Establishing a Backplane Node Address

Backplane node addresses are established automatically by the ArmorPoint
system on power up. Node addresses for the backplane modules are
allocated from left to right, starting at address 1.

Note: The rotary address switches on the starter module are ignored

when using the ArmorPoint backplane.

Note: When using RSNetWorx for DeviceNet with the 283A

ArmorStart Distributed Motor Controllers, DO NOT use the
node commissioning outlined in Chapter 5 of the User Manual.

Details on Using the “ArmorStart Ladder Logic Configurator”

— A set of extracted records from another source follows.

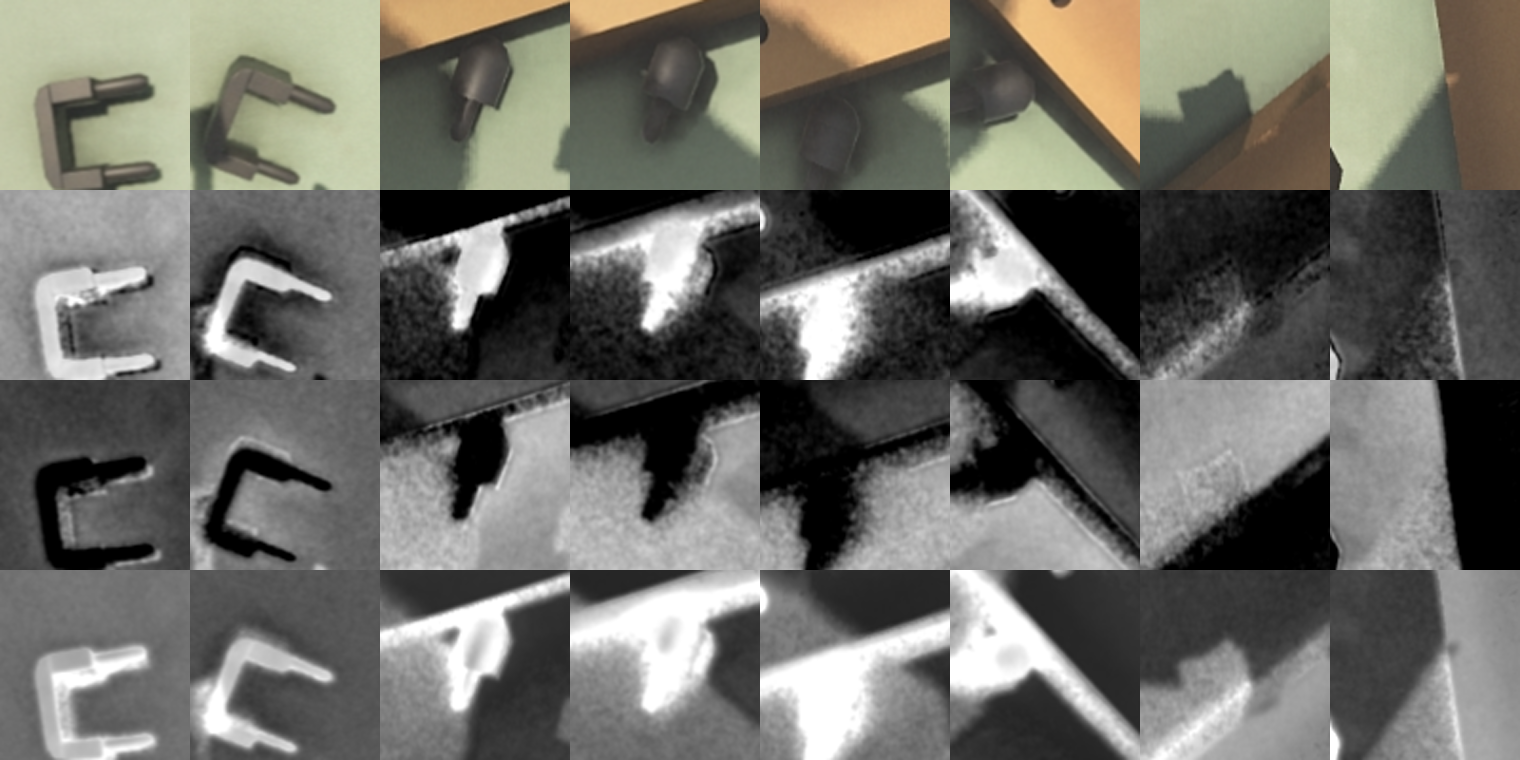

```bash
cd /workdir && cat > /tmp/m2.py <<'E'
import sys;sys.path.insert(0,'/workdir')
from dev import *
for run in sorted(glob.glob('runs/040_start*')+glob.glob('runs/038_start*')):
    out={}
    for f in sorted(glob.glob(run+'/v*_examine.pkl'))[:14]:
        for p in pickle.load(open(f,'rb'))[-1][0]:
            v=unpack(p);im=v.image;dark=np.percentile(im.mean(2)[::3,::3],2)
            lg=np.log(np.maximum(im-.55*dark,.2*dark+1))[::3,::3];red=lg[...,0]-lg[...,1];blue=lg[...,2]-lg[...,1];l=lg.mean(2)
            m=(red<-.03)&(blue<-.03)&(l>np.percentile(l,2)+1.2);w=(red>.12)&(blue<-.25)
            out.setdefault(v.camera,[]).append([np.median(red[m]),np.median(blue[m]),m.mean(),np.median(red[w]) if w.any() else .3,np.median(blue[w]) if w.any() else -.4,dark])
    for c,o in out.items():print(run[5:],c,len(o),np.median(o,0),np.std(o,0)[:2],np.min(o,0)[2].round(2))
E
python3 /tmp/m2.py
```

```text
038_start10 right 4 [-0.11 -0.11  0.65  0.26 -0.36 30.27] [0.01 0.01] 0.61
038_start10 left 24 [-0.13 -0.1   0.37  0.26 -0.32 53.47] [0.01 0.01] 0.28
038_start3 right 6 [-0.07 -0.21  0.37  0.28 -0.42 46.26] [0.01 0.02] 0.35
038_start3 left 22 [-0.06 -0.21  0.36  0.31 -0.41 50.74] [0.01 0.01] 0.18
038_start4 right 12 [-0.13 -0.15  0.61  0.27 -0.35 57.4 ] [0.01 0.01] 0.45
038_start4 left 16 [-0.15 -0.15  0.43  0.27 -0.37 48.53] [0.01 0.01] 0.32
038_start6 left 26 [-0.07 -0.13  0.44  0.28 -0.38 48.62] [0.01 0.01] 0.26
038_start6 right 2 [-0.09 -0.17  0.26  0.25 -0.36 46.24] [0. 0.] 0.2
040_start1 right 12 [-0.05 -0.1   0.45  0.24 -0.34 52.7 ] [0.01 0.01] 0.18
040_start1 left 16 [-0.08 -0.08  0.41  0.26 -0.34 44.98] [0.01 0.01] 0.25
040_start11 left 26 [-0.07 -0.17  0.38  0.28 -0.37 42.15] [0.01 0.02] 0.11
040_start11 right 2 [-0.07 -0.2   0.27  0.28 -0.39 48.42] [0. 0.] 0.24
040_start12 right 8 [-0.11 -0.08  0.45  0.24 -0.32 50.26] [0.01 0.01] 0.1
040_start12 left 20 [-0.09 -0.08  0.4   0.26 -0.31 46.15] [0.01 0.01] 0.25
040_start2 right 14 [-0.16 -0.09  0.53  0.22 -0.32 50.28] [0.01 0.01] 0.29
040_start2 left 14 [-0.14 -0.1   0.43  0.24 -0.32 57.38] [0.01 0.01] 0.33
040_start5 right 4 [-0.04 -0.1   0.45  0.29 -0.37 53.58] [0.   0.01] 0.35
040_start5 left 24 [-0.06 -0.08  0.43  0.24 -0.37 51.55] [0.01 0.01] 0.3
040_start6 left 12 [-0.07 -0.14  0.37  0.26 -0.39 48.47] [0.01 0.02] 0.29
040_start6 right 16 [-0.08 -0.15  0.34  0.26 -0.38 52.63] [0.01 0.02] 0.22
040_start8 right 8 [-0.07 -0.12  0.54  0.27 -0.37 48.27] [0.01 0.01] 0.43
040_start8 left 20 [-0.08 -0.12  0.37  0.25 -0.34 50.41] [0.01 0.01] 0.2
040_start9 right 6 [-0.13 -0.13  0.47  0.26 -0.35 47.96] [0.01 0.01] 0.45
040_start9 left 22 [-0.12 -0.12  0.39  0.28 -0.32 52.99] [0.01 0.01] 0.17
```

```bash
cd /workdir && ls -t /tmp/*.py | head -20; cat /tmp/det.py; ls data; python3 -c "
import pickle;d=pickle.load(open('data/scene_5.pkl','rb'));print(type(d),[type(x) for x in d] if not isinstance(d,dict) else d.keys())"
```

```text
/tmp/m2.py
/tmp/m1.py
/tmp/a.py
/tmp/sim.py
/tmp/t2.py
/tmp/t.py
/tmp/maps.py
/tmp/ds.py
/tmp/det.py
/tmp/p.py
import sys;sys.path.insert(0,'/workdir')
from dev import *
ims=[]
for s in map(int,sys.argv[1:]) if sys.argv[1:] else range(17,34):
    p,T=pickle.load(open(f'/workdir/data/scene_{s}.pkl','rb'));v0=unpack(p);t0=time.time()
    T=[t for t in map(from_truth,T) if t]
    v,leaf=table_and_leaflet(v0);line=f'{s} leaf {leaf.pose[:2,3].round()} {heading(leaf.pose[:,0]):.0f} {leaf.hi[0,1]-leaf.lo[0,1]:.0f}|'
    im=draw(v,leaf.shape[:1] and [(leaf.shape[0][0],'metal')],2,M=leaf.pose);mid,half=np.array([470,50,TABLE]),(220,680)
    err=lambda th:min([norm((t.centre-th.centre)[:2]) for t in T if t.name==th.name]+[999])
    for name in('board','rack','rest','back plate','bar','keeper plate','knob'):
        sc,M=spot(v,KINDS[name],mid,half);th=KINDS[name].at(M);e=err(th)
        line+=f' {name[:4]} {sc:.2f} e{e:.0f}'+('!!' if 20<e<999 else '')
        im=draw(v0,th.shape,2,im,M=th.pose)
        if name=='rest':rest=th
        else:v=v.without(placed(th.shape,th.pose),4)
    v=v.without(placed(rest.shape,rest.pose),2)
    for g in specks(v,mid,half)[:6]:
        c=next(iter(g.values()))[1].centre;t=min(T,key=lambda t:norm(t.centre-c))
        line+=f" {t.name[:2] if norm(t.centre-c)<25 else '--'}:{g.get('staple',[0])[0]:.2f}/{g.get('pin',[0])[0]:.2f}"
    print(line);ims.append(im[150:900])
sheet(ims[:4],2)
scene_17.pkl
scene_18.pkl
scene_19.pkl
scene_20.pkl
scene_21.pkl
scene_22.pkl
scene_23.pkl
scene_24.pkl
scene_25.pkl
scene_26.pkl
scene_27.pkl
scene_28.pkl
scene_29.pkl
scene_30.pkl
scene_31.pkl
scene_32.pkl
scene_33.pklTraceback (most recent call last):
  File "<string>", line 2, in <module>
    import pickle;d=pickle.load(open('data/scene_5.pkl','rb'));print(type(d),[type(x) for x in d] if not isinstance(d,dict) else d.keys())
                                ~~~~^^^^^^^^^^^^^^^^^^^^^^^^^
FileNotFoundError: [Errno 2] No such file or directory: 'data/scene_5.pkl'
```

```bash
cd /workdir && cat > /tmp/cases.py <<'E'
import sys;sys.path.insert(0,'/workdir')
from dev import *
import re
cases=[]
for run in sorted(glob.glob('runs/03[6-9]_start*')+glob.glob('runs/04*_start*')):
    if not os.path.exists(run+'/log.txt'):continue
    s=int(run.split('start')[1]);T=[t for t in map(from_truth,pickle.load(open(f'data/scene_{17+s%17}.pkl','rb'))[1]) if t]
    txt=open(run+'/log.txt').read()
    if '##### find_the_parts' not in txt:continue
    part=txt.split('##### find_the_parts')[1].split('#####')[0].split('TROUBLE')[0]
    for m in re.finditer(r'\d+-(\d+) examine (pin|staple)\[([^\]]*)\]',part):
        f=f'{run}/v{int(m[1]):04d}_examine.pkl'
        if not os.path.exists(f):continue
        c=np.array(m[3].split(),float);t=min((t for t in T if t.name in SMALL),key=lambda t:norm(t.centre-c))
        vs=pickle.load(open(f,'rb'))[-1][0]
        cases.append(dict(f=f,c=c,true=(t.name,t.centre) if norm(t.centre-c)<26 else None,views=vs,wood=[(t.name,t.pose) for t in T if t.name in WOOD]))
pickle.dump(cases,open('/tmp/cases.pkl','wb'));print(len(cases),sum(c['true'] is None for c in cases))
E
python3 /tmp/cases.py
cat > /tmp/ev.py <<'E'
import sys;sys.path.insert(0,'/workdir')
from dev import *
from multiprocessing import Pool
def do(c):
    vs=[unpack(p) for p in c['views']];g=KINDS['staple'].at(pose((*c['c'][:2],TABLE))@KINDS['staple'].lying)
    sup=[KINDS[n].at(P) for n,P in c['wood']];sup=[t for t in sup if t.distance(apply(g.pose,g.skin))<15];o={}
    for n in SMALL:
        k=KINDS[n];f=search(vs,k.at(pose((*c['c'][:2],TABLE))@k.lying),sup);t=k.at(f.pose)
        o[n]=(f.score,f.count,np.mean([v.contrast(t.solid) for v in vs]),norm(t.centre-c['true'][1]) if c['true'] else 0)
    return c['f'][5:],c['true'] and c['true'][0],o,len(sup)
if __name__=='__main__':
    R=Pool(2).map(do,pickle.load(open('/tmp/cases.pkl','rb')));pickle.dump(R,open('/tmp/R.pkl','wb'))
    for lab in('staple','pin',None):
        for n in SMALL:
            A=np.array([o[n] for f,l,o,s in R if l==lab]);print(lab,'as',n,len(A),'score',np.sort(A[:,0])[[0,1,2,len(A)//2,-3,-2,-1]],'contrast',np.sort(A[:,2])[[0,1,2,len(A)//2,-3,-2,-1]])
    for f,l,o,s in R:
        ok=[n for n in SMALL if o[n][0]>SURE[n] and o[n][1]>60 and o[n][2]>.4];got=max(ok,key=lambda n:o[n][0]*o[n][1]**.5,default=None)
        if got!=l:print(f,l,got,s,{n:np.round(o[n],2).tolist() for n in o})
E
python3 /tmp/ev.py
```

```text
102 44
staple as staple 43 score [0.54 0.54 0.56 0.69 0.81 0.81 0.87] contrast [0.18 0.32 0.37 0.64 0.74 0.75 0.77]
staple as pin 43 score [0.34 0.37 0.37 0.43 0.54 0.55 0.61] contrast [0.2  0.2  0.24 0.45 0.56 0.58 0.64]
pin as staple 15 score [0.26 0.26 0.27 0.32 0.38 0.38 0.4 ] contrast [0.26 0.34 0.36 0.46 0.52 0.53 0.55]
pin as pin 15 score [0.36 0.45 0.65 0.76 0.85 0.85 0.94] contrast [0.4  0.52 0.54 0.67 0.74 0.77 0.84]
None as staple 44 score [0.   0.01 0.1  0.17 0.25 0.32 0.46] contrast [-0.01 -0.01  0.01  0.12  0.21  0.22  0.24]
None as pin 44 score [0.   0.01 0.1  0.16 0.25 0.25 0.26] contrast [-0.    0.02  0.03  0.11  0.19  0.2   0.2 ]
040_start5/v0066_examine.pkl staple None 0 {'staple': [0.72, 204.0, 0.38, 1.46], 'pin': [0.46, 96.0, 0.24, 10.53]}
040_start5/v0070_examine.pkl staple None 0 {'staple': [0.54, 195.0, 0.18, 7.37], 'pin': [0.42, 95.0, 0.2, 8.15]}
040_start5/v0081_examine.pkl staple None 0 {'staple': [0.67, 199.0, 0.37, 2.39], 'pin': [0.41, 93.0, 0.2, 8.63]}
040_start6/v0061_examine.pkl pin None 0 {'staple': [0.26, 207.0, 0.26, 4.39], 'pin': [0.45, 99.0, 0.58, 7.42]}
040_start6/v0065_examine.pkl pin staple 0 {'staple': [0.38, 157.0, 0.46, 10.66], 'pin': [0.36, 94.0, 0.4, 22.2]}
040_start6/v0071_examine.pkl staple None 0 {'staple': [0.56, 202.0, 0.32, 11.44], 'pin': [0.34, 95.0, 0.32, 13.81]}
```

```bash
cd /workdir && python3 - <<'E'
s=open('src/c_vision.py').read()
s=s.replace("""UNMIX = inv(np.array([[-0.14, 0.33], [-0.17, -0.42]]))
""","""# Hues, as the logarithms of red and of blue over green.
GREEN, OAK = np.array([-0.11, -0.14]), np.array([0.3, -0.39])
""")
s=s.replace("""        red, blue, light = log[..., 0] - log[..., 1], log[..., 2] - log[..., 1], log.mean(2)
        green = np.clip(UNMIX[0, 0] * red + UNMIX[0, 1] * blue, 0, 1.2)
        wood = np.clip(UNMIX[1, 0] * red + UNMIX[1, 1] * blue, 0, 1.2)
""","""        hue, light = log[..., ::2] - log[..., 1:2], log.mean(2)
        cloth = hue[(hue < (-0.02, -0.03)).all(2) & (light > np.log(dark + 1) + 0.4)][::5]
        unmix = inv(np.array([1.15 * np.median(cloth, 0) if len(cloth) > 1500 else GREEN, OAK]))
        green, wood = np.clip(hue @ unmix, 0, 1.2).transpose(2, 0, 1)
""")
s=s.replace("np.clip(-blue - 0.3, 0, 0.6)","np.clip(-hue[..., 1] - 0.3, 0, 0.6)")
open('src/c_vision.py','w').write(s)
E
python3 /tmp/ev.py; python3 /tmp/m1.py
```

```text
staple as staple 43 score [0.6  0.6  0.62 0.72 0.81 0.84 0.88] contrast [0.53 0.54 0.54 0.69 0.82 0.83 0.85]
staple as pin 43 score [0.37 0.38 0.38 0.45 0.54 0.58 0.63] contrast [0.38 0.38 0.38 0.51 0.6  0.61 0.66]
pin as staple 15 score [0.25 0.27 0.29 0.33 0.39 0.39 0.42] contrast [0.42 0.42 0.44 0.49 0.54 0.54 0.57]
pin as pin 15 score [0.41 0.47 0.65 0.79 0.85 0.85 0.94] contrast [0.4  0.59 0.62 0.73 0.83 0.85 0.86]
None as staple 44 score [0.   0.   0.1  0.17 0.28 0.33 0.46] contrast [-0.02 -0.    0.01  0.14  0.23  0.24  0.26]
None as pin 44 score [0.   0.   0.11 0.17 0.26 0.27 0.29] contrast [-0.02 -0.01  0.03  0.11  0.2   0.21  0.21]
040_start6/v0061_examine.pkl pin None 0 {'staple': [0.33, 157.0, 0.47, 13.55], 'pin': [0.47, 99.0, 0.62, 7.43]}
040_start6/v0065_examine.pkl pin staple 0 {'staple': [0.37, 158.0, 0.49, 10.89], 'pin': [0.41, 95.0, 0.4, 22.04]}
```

The ArmorStart Ladder Logic Configurator is a ladder logic routine (File
Name: ArmorStart_Configurator.ACD) designed so that under program
control, the entire product family of the ArmorStart Distributed Motor
Controllers can be configured easily from a Logix based controller. The
family of ArmorStart Distributed Motor Controllers includes the following
Bulletin Numbers: 280A, 281A, 283A and 284A. The ArmorStart
Distributed Motor Controllers can be networked over ControlNet or
EtherNetIP, when on the appropriate ArmorPoint backplane. The ladder
logic file is designed to be merged into an existing ladder logic file or it can
be used as the basic program and other logic can be added to it. This
document assumes that the reader has an average knowledge of the use of
RSLogix™5000 and Logix based controllers. Device configuration is done
inside the Controller tag editor under the Monitor Tags tab.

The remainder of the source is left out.